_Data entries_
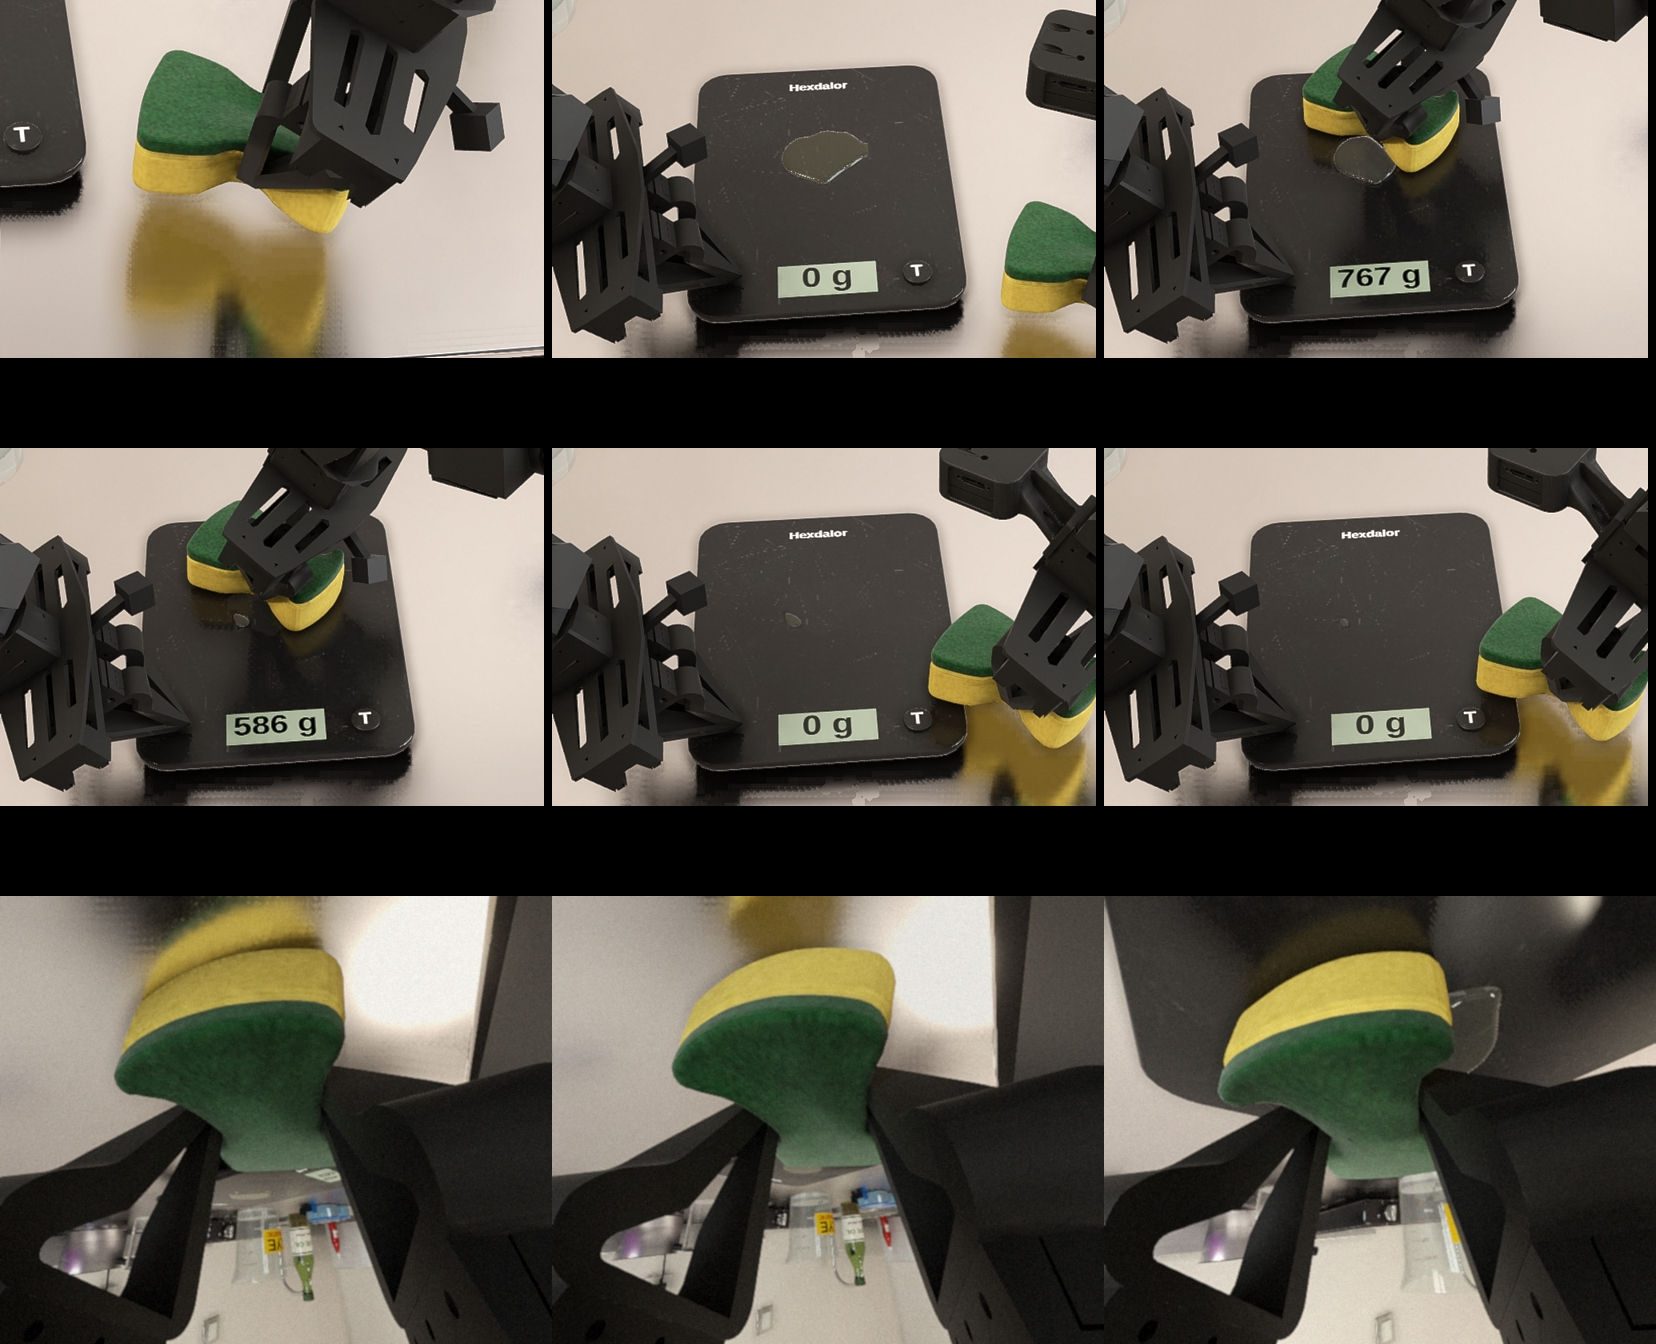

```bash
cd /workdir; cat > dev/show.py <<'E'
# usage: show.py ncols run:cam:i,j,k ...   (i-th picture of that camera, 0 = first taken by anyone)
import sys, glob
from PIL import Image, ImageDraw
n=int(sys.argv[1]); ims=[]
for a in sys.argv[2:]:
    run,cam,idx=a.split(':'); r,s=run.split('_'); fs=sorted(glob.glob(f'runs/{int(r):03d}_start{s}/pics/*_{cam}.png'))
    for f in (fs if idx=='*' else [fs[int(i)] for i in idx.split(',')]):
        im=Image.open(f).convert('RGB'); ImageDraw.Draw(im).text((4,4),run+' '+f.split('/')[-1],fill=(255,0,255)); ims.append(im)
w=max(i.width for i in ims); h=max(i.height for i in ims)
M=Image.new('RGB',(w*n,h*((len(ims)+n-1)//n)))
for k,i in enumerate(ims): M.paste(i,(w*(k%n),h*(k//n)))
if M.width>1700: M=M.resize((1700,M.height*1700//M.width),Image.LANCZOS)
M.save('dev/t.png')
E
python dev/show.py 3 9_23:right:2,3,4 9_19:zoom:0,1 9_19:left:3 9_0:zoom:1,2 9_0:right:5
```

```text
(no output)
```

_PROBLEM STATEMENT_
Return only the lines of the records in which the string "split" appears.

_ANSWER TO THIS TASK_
    run,cam,idx=a.split(':'); r,s=run.split('_'); fs=sorted(glob.glob(f'runs/{int(r):03d}_start{s}/pics/*_{cam}.png'))
    for f in (fs if idx=='*' else [fs[int(i)] for i in idx.split(',')]):
        im=Image.open(f).convert('RGB'); ImageDraw.Draw(im).text((4,4),run+' '+f.split('/')[-1],fill=(255,0,255)); ims.append(im)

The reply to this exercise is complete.